Par conséquence, la décision de prise en charge de la maladie du salarié rendue par la Caisse le 6 août 2019 ne peut qu’être déclarée inopposable à la SA [6].
SUR LA DEMANDE D’INSCRIPTION AU COMPTE SPECIAL :
La Cour se permet de relever que la CPAM de Meurthe-et-Moselle sollicite dans ses écritures l’irrecevabilité de la demande d’inscription au compte spécial « si elle devait être formulée à nouveau à hauteur de Cour » par la SA [6].
Aucune demande d’inscription au compte spécial n’est formée par la SA [6] dans le cadre des écritures déposées et soutenues oralement par elle devant le cour, de sorte qu’il n’y a pas lieu de statuer sur ce point, la cour n’étant pas saisie de cette problématique.
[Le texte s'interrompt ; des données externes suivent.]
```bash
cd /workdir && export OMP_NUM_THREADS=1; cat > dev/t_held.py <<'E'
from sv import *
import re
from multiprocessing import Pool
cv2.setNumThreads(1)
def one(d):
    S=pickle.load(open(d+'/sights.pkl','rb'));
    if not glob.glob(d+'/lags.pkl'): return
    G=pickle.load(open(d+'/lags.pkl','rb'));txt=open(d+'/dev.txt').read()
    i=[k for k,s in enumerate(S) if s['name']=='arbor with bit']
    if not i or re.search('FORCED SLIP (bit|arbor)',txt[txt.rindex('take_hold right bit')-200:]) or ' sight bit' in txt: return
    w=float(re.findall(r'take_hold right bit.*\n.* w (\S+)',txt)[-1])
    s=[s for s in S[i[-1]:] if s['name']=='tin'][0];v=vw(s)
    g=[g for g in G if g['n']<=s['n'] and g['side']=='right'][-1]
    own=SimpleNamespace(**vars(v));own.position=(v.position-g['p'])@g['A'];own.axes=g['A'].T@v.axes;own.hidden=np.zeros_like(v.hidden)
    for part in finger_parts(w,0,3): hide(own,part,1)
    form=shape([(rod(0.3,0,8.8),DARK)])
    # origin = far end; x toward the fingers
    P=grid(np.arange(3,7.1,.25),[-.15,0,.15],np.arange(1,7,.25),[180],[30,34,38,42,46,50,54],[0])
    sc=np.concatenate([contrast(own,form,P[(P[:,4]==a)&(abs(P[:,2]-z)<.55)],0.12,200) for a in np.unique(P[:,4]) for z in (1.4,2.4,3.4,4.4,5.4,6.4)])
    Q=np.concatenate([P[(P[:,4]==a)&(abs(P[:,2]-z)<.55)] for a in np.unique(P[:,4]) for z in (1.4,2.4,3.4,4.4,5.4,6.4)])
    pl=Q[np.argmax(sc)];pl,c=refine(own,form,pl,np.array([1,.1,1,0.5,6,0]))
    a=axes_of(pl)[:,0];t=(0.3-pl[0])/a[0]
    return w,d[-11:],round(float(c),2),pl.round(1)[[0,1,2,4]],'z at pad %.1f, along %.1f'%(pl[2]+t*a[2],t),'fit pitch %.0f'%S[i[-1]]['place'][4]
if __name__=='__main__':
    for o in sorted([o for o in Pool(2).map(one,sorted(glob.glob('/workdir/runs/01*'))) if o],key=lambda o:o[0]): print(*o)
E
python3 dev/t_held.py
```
SUR L’ARTICLE 700 DU CODE DE PROCEDURE CIVILE ET LES DEPENS :
Partie succombante, la Caisse sera déboutée de sa demande d’octroi d’une indemnité sur base de l’article 700 du code de procédure civile et sera condamnée aux dépens d’appel.
PAR CES MOTIFS
La Cour,
INFIRME le Jugement entrepris du Pôle social du Tribunal judiciaire de Metz du 22 décembre 2021 en ce qu’il a jugé que la CPAM de Meurthe-et-Moselle n’avait pas respecté le principe de la contradiction à l’égard de l’employeur, et DIT que la CPAM de Meurthe-et-Moselle a respecté les délais d’instruction découlant des articles R.441-10 et R.441-14 du Code de la Sécurité Sociale, ainsi que le principe de la contradiction à l’égard de l’employeur,
CONFIRME le jugement entrepris pour le surplus, en ce qu’il a jugé que la décision de prise en charge rendue le 6 août 2019 par la CPAM de Meurthe-et-Moselle portant reconnaissance du caractère professionnel de la maladie déclarée par M. [Y] [X] était inopposable à la SA [6], mais pour le seul motif, qu’il convient de substituer, que la preuve de l’exposition professionnelle de M. [Y] [X] au risque d’inhalation des poussières d’amiante n’est pas apportée ;
Y ajoutant
DEBOUTE la CPAM de Meurthe-et-Moselle de sa demande d’octroi d’une somme au titre de l’article 700 du code de procédure civile,
CONDAMNE la CPAM de Meurthe-et-Moselle aux dépens d’appel.